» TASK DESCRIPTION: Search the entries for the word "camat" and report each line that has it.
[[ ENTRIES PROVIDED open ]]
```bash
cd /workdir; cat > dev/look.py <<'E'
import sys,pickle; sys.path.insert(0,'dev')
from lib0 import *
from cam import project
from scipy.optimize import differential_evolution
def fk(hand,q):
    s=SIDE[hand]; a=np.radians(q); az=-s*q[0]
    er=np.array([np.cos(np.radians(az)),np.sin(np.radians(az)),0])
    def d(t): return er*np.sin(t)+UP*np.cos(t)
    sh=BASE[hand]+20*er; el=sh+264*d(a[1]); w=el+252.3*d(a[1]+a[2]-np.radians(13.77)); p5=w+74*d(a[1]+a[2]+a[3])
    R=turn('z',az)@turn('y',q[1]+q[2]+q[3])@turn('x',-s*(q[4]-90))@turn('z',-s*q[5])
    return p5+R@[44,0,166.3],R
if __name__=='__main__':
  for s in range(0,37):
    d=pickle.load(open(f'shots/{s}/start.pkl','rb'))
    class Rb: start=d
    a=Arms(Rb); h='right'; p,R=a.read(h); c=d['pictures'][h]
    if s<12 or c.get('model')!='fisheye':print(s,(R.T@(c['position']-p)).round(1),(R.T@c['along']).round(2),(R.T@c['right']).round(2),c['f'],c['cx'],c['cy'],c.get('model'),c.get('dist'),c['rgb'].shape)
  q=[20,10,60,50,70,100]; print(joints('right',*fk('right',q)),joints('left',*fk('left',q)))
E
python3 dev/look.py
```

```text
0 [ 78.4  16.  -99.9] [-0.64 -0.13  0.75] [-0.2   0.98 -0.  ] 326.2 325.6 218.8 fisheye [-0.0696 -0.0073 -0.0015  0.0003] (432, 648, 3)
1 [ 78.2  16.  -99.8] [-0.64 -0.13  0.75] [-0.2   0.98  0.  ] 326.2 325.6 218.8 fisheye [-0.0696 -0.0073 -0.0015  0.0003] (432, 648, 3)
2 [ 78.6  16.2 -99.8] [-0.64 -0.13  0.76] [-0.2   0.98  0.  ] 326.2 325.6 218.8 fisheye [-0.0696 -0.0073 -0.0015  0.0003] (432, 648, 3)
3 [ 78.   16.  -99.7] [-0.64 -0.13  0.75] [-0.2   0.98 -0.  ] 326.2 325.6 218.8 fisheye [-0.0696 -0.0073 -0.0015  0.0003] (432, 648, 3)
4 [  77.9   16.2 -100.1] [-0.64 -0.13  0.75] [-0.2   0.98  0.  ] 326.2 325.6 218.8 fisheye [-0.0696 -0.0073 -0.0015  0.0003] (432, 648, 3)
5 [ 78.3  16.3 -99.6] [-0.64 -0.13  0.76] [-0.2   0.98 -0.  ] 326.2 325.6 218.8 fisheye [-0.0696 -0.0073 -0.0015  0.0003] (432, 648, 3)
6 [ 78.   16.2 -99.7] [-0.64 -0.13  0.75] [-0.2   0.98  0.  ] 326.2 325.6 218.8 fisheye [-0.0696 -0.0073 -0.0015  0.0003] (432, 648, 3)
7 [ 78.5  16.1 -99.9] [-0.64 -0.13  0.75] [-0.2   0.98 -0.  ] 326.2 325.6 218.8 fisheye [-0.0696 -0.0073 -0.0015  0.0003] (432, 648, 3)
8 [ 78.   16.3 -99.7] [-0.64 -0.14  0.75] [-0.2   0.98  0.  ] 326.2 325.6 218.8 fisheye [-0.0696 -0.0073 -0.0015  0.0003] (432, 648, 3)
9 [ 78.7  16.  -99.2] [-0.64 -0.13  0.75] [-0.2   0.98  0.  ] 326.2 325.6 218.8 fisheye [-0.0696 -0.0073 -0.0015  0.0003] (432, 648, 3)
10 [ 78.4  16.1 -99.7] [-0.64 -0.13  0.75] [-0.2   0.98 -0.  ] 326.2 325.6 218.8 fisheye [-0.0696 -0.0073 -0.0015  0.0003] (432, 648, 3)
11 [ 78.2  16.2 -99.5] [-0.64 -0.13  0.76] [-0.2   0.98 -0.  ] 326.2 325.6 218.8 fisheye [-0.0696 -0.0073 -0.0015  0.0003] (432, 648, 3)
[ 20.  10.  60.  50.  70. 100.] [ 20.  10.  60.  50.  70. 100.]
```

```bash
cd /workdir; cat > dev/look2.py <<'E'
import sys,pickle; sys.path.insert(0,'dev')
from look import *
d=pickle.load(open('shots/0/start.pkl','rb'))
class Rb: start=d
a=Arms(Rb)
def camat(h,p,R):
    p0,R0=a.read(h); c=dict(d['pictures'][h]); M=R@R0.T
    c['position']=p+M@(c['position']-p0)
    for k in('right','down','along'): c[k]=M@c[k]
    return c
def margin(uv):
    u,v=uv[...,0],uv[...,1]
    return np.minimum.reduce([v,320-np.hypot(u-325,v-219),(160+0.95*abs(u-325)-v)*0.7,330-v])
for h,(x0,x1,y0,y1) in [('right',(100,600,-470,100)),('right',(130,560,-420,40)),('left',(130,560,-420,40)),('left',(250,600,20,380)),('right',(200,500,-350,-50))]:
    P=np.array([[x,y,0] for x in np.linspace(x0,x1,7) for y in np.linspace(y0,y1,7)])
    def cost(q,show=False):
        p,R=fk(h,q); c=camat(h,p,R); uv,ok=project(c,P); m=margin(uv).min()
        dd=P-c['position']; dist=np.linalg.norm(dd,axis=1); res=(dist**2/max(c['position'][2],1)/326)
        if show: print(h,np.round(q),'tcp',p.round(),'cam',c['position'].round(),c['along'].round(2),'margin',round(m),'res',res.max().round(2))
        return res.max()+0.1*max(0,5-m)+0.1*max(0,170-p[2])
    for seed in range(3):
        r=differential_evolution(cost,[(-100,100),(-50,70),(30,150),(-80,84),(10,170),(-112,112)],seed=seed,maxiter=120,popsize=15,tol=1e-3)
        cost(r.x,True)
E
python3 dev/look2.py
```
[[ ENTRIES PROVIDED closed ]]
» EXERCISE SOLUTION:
def camat(h,p,R):
        p,R=fk(h,q); c=camat(h,p,R); uv,ok=project(c,P); m=margin(uv).min()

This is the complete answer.